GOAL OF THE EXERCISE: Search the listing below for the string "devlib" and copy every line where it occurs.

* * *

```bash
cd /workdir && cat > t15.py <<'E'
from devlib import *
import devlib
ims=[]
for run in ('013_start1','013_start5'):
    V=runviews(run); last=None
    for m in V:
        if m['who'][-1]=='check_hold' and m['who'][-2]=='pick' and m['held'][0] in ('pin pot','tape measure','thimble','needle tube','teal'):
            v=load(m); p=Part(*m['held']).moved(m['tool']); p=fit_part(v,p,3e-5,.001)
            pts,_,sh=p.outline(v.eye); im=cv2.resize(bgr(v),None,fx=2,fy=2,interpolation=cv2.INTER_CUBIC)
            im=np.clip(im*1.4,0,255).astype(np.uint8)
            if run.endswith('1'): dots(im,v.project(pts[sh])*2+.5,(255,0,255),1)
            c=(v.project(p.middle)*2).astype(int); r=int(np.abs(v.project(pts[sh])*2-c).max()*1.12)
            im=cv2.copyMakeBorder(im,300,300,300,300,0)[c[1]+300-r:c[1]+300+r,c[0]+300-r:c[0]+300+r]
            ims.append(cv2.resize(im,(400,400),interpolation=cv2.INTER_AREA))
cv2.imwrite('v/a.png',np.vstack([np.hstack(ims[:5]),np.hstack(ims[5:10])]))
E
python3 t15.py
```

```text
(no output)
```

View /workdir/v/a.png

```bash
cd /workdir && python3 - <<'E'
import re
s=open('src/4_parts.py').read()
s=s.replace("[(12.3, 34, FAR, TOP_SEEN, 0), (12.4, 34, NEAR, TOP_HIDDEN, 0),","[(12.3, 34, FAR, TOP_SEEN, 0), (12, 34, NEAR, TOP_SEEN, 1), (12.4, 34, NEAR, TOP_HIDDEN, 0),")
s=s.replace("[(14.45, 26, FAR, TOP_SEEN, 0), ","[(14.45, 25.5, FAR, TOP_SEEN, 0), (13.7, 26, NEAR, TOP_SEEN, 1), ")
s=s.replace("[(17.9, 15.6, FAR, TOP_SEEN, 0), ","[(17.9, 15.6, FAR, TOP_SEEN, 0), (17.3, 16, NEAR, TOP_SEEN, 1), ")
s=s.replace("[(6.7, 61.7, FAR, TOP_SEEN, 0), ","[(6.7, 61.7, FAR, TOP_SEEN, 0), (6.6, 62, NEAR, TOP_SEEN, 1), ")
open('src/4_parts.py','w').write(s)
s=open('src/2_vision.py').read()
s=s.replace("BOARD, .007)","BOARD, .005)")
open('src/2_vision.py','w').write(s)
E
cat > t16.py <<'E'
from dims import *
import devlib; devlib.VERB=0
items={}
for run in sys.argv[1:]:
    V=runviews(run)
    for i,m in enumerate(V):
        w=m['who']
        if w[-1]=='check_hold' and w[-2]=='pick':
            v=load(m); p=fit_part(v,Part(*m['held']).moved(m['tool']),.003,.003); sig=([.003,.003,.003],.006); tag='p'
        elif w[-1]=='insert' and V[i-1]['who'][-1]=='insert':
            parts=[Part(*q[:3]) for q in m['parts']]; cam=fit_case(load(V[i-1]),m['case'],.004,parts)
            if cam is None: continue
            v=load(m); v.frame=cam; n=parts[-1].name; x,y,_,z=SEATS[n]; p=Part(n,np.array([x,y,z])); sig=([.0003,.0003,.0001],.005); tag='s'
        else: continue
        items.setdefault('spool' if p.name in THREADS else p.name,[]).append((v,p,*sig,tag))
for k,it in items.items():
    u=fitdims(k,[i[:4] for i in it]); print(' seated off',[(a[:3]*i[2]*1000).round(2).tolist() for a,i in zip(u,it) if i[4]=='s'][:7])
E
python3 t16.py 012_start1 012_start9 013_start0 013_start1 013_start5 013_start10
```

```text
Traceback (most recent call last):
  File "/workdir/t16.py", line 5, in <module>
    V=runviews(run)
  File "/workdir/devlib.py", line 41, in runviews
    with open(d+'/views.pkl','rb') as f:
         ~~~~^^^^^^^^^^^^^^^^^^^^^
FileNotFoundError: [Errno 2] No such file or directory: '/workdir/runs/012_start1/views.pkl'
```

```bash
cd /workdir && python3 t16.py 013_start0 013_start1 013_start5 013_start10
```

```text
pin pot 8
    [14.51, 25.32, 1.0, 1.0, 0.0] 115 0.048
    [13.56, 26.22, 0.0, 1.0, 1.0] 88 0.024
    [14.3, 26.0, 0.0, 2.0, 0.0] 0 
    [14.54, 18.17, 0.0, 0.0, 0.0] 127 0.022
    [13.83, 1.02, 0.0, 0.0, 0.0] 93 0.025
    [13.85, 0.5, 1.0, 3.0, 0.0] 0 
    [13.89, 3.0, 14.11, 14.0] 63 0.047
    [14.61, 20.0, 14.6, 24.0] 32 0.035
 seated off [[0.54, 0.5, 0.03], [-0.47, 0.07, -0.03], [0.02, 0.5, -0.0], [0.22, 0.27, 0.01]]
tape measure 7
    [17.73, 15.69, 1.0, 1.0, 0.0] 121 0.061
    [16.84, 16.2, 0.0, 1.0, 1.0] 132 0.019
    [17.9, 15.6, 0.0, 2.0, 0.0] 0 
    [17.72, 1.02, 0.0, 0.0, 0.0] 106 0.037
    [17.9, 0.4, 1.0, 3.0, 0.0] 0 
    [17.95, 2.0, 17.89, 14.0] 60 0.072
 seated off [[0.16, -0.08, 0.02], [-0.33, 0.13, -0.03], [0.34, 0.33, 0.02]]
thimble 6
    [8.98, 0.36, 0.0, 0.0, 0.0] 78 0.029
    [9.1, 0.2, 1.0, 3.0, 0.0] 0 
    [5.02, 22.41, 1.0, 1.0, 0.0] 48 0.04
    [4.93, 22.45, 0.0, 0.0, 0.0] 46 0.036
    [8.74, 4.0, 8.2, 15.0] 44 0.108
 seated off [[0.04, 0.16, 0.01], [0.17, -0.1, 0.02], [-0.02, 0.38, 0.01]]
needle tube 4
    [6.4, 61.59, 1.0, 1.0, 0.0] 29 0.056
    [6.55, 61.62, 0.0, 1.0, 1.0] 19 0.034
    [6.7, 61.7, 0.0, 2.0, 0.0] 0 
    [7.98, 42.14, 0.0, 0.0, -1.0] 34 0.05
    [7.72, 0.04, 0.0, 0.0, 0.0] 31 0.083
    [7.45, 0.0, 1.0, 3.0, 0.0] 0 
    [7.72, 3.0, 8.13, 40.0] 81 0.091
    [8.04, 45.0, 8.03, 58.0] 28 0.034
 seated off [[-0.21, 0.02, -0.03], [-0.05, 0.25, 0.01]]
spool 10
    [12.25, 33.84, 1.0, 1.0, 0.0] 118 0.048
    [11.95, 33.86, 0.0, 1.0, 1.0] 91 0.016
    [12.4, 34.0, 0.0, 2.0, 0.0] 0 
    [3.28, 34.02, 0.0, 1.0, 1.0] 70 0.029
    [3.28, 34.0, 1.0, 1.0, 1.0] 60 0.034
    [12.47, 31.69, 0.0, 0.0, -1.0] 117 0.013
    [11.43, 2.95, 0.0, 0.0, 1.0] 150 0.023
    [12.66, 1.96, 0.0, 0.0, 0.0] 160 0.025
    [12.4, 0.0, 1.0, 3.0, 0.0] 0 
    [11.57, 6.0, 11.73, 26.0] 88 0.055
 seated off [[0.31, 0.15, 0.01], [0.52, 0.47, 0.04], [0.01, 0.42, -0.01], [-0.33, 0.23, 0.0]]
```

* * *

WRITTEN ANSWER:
from devlib import *
import devlib
import devlib; devlib.VERB=0
  File "/workdir/devlib.py", line 41, in runviews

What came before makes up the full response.